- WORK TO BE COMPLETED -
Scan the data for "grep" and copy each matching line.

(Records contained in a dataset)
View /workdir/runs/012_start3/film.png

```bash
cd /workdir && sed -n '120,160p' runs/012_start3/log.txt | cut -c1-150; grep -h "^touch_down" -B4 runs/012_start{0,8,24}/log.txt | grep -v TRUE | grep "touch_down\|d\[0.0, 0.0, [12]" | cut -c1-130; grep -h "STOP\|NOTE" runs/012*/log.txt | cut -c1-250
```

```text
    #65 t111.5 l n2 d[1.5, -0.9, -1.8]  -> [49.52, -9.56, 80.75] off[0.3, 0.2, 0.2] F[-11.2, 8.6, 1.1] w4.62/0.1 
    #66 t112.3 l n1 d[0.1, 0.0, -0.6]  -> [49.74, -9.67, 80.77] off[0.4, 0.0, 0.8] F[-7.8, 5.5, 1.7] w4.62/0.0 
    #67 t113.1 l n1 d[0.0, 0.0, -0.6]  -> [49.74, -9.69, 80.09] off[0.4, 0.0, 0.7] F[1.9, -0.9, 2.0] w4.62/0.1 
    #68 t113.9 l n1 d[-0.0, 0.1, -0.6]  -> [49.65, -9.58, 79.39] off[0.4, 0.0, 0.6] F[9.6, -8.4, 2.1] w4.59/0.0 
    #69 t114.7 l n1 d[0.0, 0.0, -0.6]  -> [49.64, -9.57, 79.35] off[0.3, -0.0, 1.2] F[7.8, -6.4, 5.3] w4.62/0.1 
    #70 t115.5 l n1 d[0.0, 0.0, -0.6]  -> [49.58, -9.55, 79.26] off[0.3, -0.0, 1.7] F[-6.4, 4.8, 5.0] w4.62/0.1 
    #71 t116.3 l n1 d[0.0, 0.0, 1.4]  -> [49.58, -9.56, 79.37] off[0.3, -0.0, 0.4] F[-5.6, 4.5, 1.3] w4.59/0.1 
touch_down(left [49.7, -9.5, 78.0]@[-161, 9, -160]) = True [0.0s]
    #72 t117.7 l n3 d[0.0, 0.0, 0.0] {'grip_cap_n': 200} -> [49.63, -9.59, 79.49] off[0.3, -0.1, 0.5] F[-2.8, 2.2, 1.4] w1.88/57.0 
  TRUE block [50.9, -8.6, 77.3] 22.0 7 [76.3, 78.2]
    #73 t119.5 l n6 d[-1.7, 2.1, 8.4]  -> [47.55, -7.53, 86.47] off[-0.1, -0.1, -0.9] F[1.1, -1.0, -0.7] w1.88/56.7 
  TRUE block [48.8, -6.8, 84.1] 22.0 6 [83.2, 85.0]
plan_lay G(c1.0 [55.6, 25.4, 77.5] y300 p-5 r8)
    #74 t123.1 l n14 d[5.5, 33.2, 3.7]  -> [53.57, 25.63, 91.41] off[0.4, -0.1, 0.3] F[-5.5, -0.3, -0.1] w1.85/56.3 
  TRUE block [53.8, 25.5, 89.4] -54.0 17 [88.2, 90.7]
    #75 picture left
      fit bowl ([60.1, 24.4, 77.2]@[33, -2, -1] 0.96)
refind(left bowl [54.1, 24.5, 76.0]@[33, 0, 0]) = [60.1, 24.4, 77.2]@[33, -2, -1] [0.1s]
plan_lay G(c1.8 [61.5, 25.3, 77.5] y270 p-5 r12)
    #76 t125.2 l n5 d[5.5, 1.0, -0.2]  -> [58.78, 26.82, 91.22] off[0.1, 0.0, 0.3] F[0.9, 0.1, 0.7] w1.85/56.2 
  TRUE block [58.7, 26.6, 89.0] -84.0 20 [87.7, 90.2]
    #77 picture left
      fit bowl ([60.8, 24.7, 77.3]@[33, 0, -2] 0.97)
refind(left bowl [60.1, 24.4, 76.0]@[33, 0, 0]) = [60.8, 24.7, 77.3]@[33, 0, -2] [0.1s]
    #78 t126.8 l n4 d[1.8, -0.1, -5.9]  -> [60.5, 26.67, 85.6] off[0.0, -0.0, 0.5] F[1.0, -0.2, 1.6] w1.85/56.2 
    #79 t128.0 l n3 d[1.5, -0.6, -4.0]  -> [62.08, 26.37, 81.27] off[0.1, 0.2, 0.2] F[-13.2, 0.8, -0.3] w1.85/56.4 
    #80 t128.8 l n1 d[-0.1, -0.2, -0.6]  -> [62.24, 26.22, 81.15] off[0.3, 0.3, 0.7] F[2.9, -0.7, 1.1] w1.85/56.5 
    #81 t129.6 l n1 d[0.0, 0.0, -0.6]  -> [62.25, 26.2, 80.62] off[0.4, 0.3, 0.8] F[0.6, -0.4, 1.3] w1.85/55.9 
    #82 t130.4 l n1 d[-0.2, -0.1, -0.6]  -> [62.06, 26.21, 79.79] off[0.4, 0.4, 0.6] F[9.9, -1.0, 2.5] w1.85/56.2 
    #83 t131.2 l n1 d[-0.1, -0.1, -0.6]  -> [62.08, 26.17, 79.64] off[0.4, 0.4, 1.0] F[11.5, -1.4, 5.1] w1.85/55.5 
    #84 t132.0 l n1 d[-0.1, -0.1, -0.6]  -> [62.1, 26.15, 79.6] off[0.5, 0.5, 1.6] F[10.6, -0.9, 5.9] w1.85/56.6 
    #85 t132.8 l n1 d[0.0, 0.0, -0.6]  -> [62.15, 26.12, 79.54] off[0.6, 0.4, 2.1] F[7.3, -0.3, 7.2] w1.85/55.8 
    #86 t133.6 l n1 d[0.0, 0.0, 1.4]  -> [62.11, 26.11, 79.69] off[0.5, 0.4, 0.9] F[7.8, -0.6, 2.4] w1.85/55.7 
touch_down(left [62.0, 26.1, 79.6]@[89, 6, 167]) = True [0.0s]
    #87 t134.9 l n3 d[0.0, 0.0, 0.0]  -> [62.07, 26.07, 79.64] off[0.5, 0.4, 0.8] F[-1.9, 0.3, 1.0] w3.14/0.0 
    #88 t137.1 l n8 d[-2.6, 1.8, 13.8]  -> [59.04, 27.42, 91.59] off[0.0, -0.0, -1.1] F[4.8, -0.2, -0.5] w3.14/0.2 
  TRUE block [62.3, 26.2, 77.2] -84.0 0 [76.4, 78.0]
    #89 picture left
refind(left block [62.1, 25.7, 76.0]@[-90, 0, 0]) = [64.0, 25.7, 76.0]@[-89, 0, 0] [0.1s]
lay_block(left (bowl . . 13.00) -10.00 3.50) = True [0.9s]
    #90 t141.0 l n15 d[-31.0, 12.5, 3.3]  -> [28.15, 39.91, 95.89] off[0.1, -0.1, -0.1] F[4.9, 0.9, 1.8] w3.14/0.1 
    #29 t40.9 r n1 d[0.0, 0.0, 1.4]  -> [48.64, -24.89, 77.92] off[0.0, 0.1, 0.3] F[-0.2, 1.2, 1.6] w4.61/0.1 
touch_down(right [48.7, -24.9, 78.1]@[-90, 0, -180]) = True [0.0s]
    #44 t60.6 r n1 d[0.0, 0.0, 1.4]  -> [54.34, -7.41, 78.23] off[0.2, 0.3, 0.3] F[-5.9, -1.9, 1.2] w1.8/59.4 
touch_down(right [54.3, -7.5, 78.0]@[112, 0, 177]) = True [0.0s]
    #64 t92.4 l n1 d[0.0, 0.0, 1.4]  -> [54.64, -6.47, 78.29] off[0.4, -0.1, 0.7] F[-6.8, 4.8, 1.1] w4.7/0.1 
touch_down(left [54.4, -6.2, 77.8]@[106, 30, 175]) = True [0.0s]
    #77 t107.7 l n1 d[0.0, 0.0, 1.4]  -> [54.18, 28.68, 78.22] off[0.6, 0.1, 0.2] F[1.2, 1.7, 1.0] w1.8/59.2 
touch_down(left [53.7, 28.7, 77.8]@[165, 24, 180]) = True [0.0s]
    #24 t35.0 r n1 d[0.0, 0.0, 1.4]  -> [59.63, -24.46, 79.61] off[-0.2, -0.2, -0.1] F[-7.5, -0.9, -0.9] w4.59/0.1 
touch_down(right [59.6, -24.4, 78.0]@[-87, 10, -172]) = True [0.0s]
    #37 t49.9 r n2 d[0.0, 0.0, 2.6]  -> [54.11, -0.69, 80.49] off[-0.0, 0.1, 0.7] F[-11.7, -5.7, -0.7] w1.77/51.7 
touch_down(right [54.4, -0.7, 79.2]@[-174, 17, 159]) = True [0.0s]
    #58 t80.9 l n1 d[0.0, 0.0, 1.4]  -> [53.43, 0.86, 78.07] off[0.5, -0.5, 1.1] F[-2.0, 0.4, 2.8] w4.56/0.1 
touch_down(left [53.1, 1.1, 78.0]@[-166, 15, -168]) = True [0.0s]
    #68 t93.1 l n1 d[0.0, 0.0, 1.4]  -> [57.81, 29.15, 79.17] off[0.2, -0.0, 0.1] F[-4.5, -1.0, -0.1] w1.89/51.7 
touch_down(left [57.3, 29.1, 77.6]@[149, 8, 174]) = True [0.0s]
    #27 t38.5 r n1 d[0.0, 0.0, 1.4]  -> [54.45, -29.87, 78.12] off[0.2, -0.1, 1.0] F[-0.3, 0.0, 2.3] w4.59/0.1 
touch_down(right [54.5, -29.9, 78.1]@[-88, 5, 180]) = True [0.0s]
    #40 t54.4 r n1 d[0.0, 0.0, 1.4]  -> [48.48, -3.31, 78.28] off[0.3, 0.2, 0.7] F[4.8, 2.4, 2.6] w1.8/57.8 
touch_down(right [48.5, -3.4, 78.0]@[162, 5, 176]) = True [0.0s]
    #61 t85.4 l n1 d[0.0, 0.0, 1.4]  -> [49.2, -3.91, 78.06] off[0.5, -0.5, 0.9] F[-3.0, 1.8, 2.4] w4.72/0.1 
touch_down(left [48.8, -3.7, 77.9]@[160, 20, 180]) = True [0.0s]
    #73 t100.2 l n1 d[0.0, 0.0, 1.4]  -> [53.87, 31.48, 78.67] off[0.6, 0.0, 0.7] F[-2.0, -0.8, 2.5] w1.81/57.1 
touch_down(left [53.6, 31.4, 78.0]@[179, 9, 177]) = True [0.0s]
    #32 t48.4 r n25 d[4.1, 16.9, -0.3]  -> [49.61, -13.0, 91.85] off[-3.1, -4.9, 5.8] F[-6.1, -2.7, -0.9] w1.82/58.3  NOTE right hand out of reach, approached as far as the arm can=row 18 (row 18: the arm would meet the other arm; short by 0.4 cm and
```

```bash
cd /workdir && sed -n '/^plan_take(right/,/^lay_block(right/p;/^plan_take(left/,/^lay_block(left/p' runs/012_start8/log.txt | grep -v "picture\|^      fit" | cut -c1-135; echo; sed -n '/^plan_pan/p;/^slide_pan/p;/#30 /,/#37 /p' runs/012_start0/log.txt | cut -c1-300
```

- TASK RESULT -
cd /workdir && sed -n '120,160p' runs/012_start3/log.txt | cut -c1-150; grep -h "^touch_down" -B4 runs/012_start{0,8,24}/log.txt | grep -v TRUE | grep "touch_down\|d\[0.0, 0.0, [12]" | cut -c1-130; grep -h "STOP\|NOTE" runs/012*/log.txt | cut -c1-250
cd /workdir && sed -n '/^plan_take(right/,/^lay_block(right/p;/^plan_take(left/,/^lay_block(left/p' runs/012_start8/log.txt | grep -v "picture\|^      fit" | cut -c1-135; echo; sed -n '/^plan_pan/p;/^slide_pan/p;/#30 /,/#37 /p' runs/012_start0/log.txt | cut -c1-300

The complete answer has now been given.